BFI and Bafta’s guidelines need industry buy-in to effect change
Even the most hardened cynic will struggle to deny that the dialogue around the treatment of women in film and television has irrevocably changed in the past four months.
This transformation is palpable. It’s in the jokes we don’t tell any more, the new-found confidence to dig deep and speak up, and the belief that someone – indeed, many people – might just have your back if, and when, you decide ‘enough is enough’.
The BFI and Bafta’s set of principles and guidance is a first step for an industry showing us that it has our back, too.
It would be a mistake to think of it as a static, finished document – the definitive solution to our problems around bullying and harassment. Rather, consider it a working framework that will evolve to mirror the changing needs of the screen industries.
“This set of principles will need wide-ranging support from broadcasters and indies if they are to have the impact we need them to”
However, for these principles to effect even a modicum of change, they need to be rigorously enforced. A manifesto is little more than a list without the necessary buy-in and, as such, these principles – regardless of how well-intentioned – will need wide-ranging support from broadcasters and indies if they are going to have the impact we all need them to.
This can happen in several ways, but one of the most important is ensuring that they are written into employment contracts, so that if someone breaks these guidelines, they are effectively breaking their contract.

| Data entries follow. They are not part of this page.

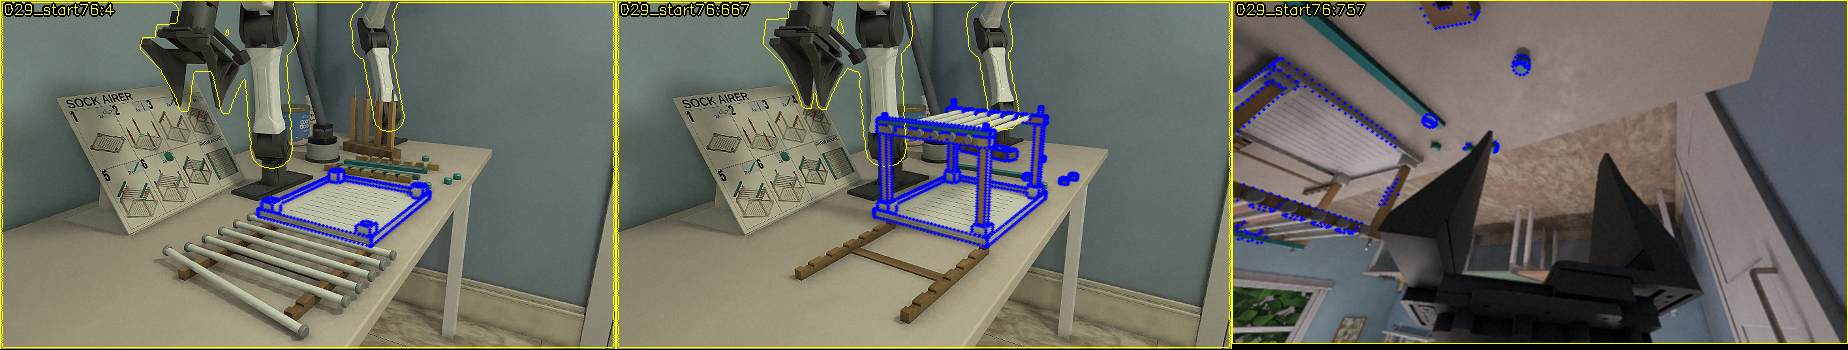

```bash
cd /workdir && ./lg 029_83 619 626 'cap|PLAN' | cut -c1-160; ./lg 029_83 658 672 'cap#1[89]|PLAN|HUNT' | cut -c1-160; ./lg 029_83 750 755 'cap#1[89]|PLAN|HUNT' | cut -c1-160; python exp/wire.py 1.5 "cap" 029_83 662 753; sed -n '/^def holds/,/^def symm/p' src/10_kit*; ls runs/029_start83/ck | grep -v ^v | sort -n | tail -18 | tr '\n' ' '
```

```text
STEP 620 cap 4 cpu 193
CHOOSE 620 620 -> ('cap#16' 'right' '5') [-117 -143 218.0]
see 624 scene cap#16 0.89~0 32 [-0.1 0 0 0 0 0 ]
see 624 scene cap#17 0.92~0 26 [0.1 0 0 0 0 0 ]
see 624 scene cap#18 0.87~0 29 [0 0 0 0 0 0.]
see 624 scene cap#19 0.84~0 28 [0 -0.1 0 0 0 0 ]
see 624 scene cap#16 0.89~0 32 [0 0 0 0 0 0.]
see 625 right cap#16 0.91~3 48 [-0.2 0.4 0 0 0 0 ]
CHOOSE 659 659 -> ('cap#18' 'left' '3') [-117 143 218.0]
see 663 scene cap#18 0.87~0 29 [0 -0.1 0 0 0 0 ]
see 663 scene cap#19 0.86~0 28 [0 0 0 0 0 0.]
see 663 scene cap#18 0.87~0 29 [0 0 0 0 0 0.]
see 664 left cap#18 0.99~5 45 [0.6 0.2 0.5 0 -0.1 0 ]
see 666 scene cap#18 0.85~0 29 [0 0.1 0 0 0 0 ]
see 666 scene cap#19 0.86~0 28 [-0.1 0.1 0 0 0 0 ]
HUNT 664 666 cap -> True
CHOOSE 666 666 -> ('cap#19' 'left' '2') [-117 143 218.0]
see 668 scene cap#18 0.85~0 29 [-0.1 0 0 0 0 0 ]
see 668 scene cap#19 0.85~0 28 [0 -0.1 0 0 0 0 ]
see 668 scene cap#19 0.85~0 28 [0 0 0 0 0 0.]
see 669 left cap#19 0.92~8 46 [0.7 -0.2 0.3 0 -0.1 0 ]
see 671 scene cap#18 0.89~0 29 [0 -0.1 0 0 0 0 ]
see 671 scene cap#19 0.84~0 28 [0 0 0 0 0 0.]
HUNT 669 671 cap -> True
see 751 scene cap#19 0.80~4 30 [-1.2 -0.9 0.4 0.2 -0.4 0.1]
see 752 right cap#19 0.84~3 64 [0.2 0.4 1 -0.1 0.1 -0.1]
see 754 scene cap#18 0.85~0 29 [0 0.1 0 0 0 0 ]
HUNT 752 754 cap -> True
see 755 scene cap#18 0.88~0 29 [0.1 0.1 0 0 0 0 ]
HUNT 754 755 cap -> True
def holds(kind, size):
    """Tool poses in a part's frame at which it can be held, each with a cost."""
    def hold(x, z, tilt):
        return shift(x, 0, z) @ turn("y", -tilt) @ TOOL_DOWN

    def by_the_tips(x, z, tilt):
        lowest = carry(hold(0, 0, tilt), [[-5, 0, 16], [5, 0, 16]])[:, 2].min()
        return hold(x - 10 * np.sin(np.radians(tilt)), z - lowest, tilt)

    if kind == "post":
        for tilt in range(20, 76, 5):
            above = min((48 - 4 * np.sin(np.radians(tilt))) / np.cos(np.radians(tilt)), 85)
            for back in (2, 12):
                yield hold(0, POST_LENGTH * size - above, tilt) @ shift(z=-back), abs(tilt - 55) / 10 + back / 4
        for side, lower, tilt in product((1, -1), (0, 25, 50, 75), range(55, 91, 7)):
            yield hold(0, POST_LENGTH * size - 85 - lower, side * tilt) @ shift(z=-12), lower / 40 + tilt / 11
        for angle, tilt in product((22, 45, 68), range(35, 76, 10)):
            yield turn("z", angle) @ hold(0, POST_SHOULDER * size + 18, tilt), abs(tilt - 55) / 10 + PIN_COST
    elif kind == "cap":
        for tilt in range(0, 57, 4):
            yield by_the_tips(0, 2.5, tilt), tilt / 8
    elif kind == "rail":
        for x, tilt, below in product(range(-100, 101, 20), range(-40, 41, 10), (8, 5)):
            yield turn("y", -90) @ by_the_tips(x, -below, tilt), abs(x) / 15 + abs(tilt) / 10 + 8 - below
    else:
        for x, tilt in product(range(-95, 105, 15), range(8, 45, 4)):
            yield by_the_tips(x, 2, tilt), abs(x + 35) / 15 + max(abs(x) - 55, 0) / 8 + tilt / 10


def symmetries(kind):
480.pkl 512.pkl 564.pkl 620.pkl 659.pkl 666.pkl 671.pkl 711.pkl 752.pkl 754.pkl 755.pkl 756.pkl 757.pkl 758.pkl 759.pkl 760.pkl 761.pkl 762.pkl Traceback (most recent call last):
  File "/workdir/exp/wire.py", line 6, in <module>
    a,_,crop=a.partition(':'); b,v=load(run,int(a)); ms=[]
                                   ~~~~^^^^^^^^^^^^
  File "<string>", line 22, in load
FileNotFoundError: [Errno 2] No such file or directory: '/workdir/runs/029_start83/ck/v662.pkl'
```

Furthermore, if an indie is seeking a commission from a broadcaster, why not allow the principles to inform the conditions of the working agreement? Or why not go even further and have them enshrined as part of the terms of trade?
Ultimately, the principles will do nothing unless we make them work for us – but it’s going to take everyone getting behind them to achieve that.
What is heartening is that another major piece to this puzzle is taking shape: Time’s Up UK. It would be easy to chalk up this movement to celebrities paying lip service to ‘the cause’ but, in fact, the barely two-month-old Time’s Up campaign in the US has raised around $20m (£14.4m) for its legal defence fund.
With plans now under way to launch a similar fund here, perhaps Time’s Up UK – bolstered by the star power of its celebrity feminists – is exactly what the British screen industries will need to ensure that the set of principles is enforced, and that the workforce receives the necessary upskilling to deal with bullying and harassment on and off set.